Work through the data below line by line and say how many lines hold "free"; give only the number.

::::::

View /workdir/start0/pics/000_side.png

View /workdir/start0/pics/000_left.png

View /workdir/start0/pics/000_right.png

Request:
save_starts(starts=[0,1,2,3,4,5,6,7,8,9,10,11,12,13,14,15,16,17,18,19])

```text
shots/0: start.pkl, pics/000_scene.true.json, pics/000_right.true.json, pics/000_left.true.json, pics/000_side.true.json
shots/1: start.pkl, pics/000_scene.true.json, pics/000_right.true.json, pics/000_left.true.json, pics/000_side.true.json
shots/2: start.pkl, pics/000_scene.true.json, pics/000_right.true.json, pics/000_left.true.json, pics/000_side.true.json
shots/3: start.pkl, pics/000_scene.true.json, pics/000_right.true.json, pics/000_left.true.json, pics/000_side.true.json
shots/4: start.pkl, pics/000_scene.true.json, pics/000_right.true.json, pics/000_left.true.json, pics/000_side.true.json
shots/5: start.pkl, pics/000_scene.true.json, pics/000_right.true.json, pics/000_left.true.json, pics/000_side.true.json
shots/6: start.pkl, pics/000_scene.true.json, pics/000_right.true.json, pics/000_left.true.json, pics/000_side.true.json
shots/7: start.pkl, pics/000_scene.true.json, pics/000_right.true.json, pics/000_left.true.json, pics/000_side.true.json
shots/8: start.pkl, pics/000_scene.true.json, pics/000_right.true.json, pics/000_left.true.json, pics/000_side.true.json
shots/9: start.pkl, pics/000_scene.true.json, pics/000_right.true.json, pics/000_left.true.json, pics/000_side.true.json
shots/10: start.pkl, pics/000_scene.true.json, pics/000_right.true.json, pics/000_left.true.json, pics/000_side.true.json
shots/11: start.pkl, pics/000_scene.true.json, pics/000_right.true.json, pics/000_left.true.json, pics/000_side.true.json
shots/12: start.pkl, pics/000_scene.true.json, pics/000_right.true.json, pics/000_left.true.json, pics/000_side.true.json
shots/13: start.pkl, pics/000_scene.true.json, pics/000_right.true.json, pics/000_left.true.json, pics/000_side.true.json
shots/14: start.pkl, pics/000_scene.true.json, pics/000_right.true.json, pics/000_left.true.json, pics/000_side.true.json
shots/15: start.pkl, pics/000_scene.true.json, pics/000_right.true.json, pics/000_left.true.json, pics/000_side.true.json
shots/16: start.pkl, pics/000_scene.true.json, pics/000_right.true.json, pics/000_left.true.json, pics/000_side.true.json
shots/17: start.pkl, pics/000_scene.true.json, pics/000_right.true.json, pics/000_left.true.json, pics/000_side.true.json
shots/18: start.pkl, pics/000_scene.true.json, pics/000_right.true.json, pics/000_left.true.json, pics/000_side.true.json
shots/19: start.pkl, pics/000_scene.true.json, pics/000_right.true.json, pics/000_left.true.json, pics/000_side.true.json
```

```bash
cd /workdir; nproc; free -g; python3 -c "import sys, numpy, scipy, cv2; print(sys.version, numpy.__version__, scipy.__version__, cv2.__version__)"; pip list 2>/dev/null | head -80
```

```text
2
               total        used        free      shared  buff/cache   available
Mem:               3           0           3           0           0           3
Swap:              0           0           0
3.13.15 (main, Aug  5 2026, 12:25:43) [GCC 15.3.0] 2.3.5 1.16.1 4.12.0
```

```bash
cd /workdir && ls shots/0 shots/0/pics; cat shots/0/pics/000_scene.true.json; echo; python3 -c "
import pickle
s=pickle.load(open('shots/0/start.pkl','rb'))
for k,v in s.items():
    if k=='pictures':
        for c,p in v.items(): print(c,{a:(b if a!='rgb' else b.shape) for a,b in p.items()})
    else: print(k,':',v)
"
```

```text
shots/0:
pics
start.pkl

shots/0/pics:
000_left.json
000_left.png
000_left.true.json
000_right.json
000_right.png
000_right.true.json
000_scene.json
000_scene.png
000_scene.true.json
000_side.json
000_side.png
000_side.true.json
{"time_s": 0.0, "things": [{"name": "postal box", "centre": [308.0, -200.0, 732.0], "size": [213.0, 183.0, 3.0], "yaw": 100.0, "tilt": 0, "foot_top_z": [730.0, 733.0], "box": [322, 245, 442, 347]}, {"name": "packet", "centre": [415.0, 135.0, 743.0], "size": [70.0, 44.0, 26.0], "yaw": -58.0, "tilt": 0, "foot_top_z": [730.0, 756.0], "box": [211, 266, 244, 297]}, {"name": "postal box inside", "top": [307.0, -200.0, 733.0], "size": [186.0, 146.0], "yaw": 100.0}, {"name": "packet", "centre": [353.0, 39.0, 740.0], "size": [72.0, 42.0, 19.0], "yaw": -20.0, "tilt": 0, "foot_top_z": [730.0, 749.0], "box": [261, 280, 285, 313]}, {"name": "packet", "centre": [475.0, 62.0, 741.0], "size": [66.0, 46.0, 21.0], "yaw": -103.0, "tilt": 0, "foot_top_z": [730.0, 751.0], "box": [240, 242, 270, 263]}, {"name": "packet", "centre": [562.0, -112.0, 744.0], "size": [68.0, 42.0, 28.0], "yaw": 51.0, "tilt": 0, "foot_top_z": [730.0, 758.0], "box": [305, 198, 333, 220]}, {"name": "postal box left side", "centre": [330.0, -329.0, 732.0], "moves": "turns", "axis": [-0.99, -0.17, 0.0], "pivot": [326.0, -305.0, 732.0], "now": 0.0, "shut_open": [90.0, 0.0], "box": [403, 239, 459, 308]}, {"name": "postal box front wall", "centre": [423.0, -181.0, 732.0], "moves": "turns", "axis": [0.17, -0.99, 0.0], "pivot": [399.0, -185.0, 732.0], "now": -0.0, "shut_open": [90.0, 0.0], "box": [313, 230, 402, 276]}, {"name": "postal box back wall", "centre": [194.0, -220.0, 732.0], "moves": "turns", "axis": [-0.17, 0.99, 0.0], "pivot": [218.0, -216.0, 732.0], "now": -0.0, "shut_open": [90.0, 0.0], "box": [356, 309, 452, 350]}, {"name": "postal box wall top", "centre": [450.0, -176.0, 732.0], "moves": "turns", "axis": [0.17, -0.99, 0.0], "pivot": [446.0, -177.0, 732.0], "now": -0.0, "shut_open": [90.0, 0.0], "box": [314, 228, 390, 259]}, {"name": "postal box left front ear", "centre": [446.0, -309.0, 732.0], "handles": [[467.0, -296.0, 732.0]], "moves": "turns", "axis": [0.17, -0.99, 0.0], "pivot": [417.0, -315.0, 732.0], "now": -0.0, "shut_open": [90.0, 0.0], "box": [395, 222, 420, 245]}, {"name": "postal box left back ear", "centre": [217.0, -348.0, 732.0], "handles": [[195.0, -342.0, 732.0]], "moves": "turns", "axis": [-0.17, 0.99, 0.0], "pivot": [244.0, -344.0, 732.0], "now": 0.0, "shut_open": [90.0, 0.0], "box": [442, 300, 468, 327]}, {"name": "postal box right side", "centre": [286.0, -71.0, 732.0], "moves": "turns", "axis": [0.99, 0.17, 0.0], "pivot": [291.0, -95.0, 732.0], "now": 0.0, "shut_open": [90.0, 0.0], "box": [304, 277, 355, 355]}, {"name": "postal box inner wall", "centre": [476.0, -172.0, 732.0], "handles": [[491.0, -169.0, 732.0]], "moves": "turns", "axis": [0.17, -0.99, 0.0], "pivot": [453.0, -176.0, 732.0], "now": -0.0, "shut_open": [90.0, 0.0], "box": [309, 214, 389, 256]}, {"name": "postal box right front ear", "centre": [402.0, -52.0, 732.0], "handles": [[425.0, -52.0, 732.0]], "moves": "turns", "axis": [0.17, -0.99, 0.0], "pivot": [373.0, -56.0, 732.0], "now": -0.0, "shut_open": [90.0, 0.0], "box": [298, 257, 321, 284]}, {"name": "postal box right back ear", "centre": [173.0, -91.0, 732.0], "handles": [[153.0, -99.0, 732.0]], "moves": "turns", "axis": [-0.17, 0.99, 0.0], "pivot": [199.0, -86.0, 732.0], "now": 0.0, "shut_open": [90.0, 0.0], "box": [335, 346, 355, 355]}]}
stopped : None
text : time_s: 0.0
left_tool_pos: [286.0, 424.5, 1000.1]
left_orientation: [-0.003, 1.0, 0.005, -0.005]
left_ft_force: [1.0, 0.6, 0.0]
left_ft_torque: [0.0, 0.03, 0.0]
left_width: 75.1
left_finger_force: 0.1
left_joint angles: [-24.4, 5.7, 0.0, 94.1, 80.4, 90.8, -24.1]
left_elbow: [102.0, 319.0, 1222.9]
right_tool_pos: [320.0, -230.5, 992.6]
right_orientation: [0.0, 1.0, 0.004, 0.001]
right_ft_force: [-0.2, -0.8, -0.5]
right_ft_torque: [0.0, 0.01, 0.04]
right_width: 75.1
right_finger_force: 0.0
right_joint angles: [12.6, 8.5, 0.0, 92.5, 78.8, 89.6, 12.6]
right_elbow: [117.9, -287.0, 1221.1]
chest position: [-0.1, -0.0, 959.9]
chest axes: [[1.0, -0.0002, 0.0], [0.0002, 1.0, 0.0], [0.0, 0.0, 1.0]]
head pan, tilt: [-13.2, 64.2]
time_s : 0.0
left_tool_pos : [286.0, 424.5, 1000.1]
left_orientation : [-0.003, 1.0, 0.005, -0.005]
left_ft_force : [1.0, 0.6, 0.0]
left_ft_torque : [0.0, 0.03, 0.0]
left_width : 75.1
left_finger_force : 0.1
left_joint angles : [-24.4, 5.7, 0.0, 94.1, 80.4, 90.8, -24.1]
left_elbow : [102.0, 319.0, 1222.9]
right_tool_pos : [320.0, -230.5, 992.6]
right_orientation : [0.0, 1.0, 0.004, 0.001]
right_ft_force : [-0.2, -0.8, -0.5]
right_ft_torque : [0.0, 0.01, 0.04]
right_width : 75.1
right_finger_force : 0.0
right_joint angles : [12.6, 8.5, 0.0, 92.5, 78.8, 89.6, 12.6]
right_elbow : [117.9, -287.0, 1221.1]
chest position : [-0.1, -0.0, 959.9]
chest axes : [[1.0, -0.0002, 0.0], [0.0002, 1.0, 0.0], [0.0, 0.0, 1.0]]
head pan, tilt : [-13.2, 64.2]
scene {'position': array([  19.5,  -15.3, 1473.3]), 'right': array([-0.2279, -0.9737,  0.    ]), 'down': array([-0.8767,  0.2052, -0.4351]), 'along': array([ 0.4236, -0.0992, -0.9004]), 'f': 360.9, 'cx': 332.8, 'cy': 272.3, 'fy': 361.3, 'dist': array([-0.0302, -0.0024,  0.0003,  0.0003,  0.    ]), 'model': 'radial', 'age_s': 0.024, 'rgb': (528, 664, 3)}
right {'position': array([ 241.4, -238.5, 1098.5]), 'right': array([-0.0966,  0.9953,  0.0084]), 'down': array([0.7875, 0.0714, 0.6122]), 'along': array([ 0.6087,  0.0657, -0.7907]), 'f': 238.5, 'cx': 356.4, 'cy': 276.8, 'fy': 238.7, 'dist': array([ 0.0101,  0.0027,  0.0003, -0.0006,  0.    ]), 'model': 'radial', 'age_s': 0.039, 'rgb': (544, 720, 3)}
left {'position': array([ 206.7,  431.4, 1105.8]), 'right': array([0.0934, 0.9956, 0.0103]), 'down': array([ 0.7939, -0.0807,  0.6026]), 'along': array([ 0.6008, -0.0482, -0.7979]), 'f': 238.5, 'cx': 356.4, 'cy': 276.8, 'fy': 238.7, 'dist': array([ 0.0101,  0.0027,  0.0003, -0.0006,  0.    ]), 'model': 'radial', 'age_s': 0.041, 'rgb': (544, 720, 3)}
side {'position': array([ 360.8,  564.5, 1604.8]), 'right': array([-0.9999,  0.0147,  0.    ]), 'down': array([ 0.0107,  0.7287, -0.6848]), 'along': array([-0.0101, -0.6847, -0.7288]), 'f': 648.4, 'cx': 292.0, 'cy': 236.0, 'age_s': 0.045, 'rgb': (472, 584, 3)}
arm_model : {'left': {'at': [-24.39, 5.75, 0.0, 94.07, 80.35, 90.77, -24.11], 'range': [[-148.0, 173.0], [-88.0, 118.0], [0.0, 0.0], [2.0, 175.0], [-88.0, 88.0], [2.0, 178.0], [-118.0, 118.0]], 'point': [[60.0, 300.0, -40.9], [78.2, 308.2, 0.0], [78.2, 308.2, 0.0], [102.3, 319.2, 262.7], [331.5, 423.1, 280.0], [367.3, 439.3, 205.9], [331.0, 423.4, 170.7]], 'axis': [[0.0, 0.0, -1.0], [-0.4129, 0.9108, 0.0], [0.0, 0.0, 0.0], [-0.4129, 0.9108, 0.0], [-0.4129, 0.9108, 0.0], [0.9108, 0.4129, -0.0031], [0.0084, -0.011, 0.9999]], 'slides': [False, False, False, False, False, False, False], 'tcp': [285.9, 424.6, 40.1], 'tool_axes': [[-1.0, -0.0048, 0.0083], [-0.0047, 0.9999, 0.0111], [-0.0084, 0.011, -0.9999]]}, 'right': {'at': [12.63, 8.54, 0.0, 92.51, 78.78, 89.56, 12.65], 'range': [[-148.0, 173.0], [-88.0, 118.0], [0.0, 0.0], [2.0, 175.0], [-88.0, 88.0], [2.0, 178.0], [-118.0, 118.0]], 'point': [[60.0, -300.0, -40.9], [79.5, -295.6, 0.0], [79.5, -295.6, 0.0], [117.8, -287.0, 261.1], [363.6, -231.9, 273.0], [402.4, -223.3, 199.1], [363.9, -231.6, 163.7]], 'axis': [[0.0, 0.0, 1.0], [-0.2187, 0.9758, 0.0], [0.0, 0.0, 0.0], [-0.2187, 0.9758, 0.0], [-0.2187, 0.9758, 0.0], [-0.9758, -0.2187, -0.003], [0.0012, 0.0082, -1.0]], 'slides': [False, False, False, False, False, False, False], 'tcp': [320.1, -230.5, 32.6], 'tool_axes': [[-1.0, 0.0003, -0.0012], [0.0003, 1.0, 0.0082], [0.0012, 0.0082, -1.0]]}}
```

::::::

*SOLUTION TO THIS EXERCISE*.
2